Well, as we go through this, we continually see the importance of being careful about the use of words and their meanings and the conclusions that we draw from their use. And to that end, I think comparing different translations is very helpful. Certainly it would be better to do even more than that, but we have a limited amount of time to work on this kind of stuff.


Cassius:

Joshua, you’re exactly right, and that’s a good theme for this episode and a theme for much of what we’re doing here. Just as we started the discussion today, it’s easy to say that happiness is the goal of life. It’s even easy to say — although more controversial — that a life of happiness is a life of pleasure. But the real questions start to be very difficult to deal with when you want to focus on: well, exactly what pleasures are involved in a life of happiness, and how do you pursue those pleasures?

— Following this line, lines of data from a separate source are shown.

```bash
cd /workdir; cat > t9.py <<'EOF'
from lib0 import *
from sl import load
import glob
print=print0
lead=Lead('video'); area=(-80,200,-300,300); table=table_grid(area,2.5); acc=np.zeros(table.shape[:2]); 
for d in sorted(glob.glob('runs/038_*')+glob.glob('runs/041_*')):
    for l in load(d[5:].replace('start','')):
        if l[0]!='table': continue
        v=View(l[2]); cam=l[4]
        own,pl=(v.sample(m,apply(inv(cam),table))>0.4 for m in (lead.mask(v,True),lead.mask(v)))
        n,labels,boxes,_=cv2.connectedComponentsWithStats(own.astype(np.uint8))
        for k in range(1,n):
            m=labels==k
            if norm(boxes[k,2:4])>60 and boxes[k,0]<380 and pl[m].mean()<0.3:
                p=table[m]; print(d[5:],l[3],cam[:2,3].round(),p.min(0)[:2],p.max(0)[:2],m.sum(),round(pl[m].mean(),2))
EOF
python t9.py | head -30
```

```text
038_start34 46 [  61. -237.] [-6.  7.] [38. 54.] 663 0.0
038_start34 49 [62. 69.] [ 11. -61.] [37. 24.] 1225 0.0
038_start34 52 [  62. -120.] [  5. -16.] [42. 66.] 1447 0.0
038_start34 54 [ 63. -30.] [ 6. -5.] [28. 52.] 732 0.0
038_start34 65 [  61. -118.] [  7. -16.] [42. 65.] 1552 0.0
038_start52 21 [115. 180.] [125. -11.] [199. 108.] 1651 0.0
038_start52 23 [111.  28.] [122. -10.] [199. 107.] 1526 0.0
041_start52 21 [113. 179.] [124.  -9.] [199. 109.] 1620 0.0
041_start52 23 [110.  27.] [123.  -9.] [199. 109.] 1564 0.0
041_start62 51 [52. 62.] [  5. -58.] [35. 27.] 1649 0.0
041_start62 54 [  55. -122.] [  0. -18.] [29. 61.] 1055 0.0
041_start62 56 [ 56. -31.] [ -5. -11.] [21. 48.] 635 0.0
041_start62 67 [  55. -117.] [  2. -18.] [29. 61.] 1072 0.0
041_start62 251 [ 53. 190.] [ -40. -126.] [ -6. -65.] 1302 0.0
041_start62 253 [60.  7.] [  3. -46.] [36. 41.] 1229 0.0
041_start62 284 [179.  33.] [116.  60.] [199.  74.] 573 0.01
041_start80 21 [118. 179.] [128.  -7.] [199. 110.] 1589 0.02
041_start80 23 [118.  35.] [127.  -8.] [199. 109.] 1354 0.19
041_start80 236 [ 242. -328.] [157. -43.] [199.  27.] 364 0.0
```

And in the end, everything comes down to what you mean by pleasure. Does Epicurus mean by pleasure only stimulation of the body — like Cicero wants to put him in a box to say — or does Epicurus mean a much wider and broader and deeper interpretation of pleasure, in which all of the things in life we find desirable, especially the mental and emotional satisfactions we get out of the past, the present, and the future — those are the focus of what Epicurus is talking about and telling us to pursue during the time that we have? We’ll gather some more information on these details and come back next week to discuss this further. For the time being, let’s leave it there. Feel free to drop by the EpicureanFriends.com forum and let us know if you have any comments or questions about this or our other discussions of Epicurus. Thanks for your time today. We’ll be back again soon. See you then. Bye.